When tens of thousands of people gathered at California’s Monterey County Fairgrounds in the summer of 1967 — 50 years ago next month — even though TIME dismissed the audience as “members of the turned-on generation” in funny clothes, it was clear that the music was worth serious consideration.
“Onstage in the 7,000-seat arena, an English group called The Who set off smoke bombs, smashed a guitar and kicked over their drums,” the magazine reported. “American Singer Jimi Hendrix topped that by plucking his guitar strings with his teeth, and for an encore set the entire instrument on fire.”

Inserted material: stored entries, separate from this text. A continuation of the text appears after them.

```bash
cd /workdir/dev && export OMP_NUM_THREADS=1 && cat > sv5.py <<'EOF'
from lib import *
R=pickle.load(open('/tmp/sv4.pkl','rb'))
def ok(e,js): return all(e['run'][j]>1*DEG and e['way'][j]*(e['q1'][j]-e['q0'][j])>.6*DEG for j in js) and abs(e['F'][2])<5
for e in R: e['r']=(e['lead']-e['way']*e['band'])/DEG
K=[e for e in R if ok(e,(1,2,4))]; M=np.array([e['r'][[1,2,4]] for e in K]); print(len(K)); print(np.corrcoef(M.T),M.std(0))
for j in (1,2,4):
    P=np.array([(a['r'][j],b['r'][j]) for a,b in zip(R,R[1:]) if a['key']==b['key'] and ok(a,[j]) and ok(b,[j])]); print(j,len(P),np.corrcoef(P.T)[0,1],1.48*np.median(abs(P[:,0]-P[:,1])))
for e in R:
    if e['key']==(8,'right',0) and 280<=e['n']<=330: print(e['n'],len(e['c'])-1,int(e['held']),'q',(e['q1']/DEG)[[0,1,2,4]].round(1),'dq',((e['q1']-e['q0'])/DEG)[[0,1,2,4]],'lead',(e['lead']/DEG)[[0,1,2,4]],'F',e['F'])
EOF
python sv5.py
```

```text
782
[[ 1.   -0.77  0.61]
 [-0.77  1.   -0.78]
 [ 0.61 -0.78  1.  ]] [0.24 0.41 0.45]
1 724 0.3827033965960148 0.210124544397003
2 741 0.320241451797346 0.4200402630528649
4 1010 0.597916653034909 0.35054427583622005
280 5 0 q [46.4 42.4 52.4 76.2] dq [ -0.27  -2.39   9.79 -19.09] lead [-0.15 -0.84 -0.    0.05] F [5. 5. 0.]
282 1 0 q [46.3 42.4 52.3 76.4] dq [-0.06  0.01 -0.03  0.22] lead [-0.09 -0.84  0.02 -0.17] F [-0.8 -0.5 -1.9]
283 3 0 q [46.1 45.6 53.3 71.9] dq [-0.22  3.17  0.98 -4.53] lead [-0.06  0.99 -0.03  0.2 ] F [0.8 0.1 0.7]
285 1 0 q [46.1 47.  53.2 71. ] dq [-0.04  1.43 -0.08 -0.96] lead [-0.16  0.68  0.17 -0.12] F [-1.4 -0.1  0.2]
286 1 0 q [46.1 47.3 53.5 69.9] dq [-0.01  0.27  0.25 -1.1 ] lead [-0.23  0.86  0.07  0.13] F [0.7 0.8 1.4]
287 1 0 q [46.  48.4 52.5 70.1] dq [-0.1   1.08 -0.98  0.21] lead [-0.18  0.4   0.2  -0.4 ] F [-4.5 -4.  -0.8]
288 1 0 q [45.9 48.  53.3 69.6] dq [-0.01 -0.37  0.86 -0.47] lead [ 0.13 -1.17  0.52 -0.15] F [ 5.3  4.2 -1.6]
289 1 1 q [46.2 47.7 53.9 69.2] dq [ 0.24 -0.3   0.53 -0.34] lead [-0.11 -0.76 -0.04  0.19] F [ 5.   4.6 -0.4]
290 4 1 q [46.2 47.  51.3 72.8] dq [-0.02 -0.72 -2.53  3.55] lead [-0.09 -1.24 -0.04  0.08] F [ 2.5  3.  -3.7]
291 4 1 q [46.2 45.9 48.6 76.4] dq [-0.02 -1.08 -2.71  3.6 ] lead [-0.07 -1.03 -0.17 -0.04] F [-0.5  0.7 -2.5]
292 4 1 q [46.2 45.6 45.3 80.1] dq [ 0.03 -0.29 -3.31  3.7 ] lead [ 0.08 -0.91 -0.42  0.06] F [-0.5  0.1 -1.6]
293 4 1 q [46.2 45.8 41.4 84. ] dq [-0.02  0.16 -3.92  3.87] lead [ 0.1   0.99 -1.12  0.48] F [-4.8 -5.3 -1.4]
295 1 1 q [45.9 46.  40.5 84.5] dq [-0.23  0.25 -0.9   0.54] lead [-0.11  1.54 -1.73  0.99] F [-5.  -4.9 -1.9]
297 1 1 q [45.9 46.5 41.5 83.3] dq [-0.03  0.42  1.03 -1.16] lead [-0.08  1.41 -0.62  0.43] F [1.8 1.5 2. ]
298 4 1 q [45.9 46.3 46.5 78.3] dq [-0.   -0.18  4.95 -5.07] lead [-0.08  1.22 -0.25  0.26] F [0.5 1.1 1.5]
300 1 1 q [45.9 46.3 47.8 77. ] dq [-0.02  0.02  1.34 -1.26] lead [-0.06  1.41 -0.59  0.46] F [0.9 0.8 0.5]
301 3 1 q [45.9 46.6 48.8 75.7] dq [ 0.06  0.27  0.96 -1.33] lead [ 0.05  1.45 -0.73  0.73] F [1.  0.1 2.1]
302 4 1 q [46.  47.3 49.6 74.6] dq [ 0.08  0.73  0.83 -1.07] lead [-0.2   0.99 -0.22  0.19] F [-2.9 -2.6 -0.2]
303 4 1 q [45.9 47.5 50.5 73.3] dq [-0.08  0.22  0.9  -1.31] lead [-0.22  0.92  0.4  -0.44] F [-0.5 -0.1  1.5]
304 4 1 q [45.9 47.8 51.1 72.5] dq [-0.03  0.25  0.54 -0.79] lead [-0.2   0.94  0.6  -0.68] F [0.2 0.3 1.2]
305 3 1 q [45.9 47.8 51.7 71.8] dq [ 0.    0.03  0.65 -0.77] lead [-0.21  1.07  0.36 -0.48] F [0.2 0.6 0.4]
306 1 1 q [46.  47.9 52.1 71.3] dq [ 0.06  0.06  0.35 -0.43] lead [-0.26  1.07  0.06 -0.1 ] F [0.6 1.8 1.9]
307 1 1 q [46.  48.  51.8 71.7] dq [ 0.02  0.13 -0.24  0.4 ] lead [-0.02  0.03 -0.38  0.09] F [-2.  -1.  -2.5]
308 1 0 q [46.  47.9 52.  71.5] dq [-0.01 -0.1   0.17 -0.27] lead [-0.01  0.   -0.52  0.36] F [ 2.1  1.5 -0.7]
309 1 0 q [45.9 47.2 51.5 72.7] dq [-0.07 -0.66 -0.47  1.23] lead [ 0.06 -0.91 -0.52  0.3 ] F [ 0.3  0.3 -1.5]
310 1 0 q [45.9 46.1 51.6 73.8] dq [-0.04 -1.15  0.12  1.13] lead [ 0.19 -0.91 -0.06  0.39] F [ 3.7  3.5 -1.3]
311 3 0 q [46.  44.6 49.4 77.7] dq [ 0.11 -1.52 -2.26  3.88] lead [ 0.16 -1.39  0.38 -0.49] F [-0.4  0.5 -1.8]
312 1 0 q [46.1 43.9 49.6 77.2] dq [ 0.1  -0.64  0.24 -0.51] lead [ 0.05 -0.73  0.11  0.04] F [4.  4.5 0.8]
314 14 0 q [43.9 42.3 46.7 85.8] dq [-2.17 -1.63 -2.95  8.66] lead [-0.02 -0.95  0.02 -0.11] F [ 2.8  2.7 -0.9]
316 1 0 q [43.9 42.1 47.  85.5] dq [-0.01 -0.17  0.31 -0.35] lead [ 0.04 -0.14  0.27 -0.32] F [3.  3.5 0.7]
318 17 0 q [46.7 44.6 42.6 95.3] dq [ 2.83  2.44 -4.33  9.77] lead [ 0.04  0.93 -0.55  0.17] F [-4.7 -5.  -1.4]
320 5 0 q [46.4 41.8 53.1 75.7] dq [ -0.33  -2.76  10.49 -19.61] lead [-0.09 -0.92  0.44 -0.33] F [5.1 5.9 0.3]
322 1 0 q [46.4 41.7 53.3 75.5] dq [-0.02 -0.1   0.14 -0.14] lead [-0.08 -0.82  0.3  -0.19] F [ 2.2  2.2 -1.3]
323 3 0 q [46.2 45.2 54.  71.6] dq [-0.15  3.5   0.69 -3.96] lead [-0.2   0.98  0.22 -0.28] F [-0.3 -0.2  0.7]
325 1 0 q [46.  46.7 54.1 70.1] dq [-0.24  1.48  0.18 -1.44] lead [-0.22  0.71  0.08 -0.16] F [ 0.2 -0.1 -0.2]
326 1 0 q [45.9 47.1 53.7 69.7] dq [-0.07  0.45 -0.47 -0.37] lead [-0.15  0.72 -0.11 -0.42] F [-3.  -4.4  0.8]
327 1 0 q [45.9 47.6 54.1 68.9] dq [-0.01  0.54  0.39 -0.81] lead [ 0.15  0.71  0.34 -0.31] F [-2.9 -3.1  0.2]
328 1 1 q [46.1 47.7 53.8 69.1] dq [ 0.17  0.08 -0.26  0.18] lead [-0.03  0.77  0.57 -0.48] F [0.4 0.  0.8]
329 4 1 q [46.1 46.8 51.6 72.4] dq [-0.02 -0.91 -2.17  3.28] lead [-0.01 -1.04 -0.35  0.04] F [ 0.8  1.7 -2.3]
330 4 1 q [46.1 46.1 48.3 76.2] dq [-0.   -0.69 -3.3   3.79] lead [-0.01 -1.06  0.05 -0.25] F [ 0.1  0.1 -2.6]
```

One of the thousands of people present that day was photographer Ed Caraeff, whose photograph of that moment has been called one of the most famous rock photos in music history. It’s one of the dozens of images of Hendrix featured in the new book Burning Desire: The Jimi Hendrix Experience Through the Lens of Ed Caraeff. As Caraeff notes in the introduction, he might not have taken the picture at all had it not been for a lucky bit of advice from a stranger. Caraeff had gotten himself on the press list for the Monterey Pop Festival on the strength of photos he’d made starting as a teenager taking photos of bands that would come through Los Angeles and showing the results to the artists, but he didn’t really know anything about Hendrix. Few people there did. A German photographer, however, tipped him off: “save some film for his Jimi Hendrix cat.”
After delivering the results to Hendrix’s hotel, he was invited to come along and photograph the artist at other gigs. Caraeff ended up working as a photographer for 20 years before moving to New York City and becoming a chef.